Jessie’s eyebrows rose in query, but Gideon didn’t provide her with any more information. Stretching his arms above his head, waving one hand vaguely towards the window as he did so, he added, ‘I was in a meeting when Simmons called, so our conversation was brief. You’d better get going. He’s there now, waiting for you at the entrance to A & E, and I have another meeting starting’ – he glanced at his watch – ‘five minutes ago.’ He began searching around under the piles of files, books and papers on his desk, continuing to talk as he did so. ‘Welcome back, Jessie. As I said, I’ve missed you.’ A fleeting, wry smile. ‘And so, as you can see, has my desk. It has felt your absence most keenly. You can’t see my mobile anywhere, can you?’

Ducking down, she retrieved Gideon’s mobile from the floor and handed it to him. ‘Here.’

‘Ah. Thank you.’

‘But that’s it. No more Mrs Doubtfire from me.’ Rising, she tucked Ryan Thomas Jones’s file under her arm. ‘Your desk is going to have to make its own way in the big wide world without my help. Sink or swim. Eat or be eaten.’

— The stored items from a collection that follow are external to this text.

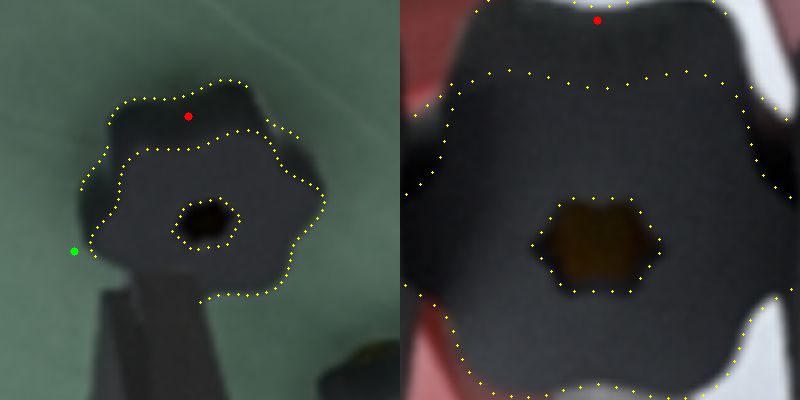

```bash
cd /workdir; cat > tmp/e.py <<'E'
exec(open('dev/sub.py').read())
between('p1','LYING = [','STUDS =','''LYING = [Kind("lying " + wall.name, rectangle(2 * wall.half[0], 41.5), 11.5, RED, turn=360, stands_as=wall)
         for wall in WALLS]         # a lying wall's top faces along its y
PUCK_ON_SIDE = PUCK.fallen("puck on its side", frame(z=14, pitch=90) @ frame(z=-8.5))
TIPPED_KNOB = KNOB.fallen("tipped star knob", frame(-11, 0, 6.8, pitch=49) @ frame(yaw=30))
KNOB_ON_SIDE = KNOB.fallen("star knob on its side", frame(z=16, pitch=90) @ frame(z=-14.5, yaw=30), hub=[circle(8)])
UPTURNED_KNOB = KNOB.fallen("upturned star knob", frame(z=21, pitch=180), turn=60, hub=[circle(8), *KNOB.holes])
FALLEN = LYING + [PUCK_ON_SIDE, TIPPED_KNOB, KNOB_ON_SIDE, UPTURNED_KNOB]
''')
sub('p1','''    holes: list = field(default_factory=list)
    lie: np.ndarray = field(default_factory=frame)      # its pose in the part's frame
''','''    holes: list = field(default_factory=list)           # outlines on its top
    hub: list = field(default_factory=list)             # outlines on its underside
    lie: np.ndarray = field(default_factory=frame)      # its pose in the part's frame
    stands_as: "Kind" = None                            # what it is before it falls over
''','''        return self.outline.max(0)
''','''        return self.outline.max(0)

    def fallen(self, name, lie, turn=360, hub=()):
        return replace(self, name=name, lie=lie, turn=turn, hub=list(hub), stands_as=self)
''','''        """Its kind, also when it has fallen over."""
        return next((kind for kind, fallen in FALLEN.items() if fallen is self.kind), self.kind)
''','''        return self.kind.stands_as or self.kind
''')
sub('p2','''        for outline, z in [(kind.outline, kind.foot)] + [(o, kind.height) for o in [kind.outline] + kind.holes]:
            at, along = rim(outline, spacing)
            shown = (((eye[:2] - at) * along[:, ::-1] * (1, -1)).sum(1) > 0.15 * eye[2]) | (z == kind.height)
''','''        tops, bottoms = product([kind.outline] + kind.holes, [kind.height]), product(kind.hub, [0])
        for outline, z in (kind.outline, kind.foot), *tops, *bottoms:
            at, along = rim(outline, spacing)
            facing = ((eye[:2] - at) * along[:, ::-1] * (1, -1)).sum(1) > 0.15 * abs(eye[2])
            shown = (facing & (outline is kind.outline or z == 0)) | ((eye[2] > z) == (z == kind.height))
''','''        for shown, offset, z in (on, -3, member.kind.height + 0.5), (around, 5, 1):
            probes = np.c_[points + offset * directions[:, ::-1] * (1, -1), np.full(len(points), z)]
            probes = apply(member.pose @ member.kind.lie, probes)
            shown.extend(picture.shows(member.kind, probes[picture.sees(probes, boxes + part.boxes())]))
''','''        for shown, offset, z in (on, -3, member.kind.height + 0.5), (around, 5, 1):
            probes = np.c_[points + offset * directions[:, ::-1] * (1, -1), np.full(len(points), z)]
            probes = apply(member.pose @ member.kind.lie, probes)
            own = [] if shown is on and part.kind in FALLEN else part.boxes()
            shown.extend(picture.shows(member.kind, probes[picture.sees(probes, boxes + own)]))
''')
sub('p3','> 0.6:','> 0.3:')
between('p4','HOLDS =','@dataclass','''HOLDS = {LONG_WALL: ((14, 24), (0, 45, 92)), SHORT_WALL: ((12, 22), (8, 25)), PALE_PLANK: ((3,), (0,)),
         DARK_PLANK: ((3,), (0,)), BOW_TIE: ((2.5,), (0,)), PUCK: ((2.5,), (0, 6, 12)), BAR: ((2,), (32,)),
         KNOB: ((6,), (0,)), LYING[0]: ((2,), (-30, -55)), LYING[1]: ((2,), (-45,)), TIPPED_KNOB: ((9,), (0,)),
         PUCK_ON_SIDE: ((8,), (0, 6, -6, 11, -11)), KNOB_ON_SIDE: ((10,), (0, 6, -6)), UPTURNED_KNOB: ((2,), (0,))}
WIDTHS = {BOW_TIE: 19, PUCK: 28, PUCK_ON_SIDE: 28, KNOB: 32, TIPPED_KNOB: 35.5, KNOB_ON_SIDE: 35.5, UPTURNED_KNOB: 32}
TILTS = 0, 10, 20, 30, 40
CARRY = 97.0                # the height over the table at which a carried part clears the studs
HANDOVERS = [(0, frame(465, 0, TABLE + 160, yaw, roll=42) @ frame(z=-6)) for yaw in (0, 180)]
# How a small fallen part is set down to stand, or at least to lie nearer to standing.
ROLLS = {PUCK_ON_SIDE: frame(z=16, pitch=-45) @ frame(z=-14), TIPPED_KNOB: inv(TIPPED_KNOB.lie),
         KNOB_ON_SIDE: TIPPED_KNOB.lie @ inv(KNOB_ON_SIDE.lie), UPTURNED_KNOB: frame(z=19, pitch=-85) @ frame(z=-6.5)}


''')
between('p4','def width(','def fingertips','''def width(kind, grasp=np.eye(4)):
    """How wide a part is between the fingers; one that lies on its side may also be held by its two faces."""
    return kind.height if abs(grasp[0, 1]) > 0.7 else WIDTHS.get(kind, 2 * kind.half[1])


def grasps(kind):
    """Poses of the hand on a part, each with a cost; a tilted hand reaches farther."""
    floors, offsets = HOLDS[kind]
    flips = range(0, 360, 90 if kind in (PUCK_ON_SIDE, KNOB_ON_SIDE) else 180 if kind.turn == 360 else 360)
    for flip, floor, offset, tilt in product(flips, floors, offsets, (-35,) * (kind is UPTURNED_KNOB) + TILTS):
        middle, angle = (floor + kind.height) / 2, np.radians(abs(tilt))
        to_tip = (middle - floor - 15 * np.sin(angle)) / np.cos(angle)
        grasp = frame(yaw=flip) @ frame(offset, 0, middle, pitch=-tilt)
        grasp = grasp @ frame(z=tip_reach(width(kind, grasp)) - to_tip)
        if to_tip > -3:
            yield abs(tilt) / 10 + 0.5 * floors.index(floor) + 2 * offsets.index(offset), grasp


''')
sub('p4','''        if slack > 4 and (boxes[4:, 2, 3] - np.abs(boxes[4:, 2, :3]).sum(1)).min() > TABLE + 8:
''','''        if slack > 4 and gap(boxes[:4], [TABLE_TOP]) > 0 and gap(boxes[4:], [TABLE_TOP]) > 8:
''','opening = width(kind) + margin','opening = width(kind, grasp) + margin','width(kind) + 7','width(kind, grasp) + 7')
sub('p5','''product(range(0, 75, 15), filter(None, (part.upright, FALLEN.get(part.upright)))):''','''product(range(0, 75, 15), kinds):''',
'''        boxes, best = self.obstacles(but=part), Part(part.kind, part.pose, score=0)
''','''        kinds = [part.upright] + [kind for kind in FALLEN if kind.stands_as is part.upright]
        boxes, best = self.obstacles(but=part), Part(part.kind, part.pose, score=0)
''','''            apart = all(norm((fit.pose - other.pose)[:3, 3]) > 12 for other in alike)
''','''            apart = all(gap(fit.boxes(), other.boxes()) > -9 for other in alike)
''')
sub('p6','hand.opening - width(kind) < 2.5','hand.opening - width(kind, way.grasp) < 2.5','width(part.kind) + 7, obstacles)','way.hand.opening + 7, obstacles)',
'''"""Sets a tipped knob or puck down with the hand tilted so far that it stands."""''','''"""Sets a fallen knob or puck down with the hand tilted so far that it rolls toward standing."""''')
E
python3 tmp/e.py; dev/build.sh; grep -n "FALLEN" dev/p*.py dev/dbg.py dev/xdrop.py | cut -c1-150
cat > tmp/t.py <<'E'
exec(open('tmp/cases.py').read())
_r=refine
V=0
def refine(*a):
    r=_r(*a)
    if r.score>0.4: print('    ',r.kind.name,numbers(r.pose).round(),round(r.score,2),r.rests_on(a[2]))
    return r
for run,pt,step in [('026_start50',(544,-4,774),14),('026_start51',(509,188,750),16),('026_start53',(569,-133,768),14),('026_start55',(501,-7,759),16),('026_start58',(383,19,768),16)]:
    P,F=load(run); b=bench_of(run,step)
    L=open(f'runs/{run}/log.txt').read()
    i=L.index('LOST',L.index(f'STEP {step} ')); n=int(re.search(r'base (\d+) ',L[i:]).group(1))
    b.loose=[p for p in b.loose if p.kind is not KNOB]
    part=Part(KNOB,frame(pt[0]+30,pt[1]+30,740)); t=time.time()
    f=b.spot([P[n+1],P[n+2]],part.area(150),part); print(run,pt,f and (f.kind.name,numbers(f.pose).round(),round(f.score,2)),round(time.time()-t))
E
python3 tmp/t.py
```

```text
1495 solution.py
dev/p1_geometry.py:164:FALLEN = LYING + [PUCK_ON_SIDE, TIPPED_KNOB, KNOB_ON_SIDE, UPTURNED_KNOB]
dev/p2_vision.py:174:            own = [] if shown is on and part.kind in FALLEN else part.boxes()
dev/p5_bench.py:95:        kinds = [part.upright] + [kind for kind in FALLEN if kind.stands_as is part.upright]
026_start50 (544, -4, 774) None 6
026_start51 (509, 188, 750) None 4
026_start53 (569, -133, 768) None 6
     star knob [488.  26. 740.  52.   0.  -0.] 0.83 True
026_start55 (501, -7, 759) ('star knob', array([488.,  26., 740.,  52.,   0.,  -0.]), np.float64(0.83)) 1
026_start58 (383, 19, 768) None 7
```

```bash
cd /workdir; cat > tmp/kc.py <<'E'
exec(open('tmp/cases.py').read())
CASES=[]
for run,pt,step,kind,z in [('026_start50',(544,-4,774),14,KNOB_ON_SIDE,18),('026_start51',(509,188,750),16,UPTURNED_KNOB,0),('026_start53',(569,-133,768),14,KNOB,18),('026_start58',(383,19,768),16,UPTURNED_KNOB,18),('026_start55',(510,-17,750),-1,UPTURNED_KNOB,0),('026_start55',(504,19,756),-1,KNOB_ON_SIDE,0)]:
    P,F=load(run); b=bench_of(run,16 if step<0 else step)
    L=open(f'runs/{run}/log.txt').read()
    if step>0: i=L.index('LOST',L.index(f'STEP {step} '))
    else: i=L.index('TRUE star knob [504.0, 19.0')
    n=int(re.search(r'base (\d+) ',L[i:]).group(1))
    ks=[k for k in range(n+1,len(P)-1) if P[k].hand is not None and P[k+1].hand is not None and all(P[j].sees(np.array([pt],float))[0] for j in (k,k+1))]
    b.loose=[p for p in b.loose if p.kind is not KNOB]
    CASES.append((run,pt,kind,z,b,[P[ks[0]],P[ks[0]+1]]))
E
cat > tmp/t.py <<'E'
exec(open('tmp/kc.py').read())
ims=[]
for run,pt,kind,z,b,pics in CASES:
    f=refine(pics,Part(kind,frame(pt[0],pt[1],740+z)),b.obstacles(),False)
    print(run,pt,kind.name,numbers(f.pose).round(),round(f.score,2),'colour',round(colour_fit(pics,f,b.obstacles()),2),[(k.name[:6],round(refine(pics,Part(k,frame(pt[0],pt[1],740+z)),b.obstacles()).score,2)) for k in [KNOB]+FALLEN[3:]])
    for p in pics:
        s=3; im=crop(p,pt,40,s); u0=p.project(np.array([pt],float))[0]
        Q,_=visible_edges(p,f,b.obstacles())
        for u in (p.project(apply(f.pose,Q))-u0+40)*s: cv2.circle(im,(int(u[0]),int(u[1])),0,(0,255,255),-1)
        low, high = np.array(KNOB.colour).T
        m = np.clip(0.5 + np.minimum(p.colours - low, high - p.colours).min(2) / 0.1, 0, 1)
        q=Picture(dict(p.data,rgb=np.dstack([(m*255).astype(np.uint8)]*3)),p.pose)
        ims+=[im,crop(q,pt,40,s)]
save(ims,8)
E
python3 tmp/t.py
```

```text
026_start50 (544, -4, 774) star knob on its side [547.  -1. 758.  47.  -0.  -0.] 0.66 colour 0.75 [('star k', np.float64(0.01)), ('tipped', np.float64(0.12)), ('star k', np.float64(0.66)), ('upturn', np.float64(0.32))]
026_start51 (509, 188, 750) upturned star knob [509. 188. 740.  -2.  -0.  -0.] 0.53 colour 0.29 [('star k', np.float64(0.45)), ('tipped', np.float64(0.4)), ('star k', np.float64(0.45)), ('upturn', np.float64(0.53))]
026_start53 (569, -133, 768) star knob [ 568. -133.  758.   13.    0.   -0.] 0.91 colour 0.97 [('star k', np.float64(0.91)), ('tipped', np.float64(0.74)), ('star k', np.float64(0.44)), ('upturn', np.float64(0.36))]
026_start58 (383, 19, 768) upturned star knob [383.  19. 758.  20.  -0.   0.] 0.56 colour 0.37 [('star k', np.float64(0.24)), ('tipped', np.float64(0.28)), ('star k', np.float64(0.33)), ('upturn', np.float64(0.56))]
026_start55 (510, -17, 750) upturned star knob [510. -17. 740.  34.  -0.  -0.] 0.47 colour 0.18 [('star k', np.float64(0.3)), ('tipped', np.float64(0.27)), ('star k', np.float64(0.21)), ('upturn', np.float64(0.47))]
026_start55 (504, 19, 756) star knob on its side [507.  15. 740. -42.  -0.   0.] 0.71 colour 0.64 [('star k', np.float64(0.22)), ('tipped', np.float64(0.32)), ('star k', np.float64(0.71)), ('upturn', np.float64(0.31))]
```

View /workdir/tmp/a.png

Gideon’s eyebrow rose, but he didn’t reply. As she left the room, Jessie glanced back. He was still watching her, the expression on his face conflicted: a part of him hoping that she was right; the other part knowing, from thirty years’ experience as a clinical psychologist, that such deep-seated psychological disorders as hers were far from simple to cure. Jessie hoped that she was right too. She had navigated this morning without so much as a tingle from the electric suit; had navigated her time abroad with only three mild episodes. She’d even managed to leave the house with the kettle handle crooked and an unwashed coffee cup in the sink. Progress. Real progress.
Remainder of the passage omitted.